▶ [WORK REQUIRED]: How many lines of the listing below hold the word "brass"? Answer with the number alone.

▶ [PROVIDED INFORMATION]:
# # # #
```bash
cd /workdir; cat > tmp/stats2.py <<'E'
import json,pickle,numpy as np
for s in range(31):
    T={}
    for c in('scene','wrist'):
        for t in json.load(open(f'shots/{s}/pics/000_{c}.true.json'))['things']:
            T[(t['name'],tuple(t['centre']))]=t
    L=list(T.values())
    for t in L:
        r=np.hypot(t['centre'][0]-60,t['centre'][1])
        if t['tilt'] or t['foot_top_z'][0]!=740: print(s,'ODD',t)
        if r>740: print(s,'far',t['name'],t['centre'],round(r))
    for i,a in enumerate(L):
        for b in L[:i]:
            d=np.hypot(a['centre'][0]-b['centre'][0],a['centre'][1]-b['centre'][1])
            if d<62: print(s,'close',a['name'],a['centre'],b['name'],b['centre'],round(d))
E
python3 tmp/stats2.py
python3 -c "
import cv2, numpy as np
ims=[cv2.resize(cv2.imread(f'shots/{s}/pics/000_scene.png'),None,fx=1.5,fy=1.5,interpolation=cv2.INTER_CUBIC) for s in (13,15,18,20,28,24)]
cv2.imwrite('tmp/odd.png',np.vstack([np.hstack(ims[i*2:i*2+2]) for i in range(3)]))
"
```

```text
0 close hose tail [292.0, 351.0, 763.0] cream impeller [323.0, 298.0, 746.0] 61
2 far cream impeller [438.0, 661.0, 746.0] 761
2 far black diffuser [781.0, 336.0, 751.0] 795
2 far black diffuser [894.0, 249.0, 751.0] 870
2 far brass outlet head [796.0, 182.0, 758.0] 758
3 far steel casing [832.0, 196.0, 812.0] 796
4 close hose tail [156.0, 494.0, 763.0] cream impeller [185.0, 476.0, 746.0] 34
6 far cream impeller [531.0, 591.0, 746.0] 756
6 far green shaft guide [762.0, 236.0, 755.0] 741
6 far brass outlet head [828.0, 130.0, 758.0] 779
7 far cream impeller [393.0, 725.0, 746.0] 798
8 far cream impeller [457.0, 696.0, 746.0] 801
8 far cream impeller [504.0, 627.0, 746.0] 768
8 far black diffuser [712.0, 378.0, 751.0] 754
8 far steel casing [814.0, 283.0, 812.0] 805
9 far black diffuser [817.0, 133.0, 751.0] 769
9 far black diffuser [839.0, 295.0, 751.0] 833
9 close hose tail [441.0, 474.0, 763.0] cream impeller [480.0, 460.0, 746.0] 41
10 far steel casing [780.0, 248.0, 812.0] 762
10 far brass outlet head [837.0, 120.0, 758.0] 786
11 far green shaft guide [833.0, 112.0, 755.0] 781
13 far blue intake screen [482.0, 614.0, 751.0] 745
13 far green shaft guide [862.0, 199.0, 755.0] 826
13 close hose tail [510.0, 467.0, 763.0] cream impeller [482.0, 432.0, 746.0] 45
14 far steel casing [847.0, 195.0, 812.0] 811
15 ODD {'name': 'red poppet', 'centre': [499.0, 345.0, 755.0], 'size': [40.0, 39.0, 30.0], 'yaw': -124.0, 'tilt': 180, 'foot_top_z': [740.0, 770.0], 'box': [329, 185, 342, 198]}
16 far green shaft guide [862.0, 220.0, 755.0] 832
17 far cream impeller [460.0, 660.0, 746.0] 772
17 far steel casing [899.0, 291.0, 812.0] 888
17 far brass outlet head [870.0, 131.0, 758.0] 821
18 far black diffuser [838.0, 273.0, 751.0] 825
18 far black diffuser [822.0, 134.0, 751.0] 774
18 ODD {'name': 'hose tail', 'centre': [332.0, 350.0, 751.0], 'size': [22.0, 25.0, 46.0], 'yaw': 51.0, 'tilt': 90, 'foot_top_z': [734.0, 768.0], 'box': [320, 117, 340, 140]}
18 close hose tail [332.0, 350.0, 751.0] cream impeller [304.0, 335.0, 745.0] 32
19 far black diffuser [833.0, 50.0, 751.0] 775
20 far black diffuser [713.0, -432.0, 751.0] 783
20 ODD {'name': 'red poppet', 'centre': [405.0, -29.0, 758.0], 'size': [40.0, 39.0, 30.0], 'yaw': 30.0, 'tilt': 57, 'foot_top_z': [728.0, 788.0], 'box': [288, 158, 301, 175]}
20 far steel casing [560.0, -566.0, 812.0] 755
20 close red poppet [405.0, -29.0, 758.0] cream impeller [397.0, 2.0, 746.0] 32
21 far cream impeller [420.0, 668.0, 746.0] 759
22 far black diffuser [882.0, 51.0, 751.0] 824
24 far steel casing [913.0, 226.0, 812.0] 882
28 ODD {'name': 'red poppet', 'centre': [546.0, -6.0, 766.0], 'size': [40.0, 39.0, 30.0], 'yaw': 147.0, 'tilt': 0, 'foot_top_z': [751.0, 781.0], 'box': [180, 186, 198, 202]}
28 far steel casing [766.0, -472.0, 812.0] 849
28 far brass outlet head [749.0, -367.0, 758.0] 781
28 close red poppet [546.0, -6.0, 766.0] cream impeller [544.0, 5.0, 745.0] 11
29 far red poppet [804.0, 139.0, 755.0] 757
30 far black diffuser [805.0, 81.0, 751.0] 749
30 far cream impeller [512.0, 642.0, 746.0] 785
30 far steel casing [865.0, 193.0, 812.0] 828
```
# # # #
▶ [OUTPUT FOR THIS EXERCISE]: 5